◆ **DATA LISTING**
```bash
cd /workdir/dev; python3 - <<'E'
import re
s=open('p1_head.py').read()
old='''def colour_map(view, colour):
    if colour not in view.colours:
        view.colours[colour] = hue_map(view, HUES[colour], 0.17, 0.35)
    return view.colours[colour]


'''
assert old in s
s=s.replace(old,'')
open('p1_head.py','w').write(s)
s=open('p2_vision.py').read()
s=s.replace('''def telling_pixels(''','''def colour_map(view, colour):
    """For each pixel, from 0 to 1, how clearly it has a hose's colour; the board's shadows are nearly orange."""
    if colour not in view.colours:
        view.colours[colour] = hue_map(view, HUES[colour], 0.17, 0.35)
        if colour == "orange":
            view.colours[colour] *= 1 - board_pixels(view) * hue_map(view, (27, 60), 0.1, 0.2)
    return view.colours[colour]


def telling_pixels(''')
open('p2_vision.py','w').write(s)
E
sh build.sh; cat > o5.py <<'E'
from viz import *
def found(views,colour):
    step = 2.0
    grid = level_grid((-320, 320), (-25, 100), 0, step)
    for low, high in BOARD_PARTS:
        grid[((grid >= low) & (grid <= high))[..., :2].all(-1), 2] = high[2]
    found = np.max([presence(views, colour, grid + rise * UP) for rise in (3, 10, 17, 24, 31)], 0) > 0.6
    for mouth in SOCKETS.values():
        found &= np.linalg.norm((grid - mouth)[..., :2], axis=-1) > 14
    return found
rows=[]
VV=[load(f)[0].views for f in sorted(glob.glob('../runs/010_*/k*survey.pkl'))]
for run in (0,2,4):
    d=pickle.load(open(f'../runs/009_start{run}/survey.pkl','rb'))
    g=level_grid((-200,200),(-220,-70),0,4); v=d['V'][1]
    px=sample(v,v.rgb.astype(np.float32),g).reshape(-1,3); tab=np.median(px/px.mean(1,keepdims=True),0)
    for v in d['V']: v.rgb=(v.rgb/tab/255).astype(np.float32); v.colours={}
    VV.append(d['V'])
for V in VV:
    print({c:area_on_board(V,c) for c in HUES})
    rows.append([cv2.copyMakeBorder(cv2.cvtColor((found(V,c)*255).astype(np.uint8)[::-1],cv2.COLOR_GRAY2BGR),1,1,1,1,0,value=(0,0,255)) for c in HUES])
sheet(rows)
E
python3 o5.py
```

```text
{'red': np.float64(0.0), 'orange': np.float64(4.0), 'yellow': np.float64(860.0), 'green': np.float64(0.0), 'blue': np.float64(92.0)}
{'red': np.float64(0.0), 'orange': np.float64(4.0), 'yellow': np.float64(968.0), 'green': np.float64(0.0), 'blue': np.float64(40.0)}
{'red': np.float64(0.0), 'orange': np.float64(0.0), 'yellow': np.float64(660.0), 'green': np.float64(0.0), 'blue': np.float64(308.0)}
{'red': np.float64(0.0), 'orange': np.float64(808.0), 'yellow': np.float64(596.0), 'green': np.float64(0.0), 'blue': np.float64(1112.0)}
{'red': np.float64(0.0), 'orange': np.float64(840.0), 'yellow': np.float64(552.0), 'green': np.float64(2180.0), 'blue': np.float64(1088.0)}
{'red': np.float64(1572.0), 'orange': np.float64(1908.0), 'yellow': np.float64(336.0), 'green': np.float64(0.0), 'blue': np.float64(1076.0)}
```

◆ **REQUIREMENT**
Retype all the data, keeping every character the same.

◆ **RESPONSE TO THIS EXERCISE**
```bash
cd /workdir/dev; python3 - <<'E'
import re
s=open('p1_head.py').read()
old='''def colour_map(view, colour):
    if colour not in view.colours:
        view.colours[colour] = hue_map(view, HUES[colour], 0.17, 0.35)
    return view.colours[colour]


'''
assert old in s
s=s.replace(old,'')
open('p1_head.py','w').write(s)
s=open('p2_vision.py').read()
s=s.replace('''def telling_pixels(''','''def colour_map(view, colour):
    """For each pixel, from 0 to 1, how clearly it has a hose's colour; the board's shadows are nearly orange."""
    if colour not in view.colours:
        view.colours[colour] = hue_map(view, HUES[colour], 0.17, 0.35)
        if colour == "orange":
            view.colours[colour] *= 1 - board_pixels(view) * hue_map(view, (27, 60), 0.1, 0.2)
    return view.colours[colour]


def telling_pixels(''')
open('p2_vision.py','w').write(s)
E
sh build.sh; cat > o5.py <<'E'
from viz import *
def found(views,colour):
    step = 2.0
    grid = level_grid((-320, 320), (-25, 100), 0, step)
    for low, high in BOARD_PARTS:
        grid[((grid >= low) & (grid <= high))[..., :2].all(-1), 2] = high[2]
    found = np.max([presence(views, colour, grid + rise * UP) for rise in (3, 10, 17, 24, 31)], 0) > 0.6
    for mouth in SOCKETS.values():
        found &= np.linalg.norm((grid - mouth)[..., :2], axis=-1) > 14
    return found
rows=[]
VV=[load(f)[0].views for f in sorted(glob.glob('../runs/010_*/k*survey.pkl'))]
for run in (0,2,4):
    d=pickle.load(open(f'../runs/009_start{run}/survey.pkl','rb'))
    g=level_grid((-200,200),(-220,-70),0,4); v=d['V'][1]
    px=sample(v,v.rgb.astype(np.float32),g).reshape(-1,3); tab=np.median(px/px.mean(1,keepdims=True),0)
    for v in d['V']: v.rgb=(v.rgb/tab/255).astype(np.float32); v.colours={}
    VV.append(d['V'])
for V in VV:
    print({c:area_on_board(V,c) for c in HUES})
    rows.append([cv2.copyMakeBorder(cv2.cvtColor((found(V,c)*255).astype(np.uint8)[::-1],cv2.COLOR_GRAY2BGR),1,1,1,1,0,value=(0,0,255)) for c in HUES])
sheet(rows)
E
python3 o5.py
```

```text
{'red': np.float64(0.0), 'orange': np.float64(4.0), 'yellow': np.float64(860.0), 'green': np.float64(0.0), 'blue': np.float64(92.0)}
{'red': np.float64(0.0), 'orange': np.float64(4.0), 'yellow': np.float64(968.0), 'green': np.float64(0.0), 'blue': np.float64(40.0)}
{'red': np.float64(0.0), 'orange': np.float64(0.0), 'yellow': np.float64(660.0), 'green': np.float64(0.0), 'blue': np.float64(308.0)}
{'red': np.float64(0.0), 'orange': np.float64(808.0), 'yellow': np.float64(596.0), 'green': np.float64(0.0), 'blue': np.float64(1112.0)}
{'red': np.float64(0.0), 'orange': np.float64(840.0), 'yellow': np.float64(552.0), 'green': np.float64(2180.0), 'blue': np.float64(1088.0)}
{'red': np.float64(1572.0), 'orange': np.float64(1908.0), 'yellow': np.float64(336.0), 'green': np.float64(0.0), 'blue': np.float64(1076.0)}
```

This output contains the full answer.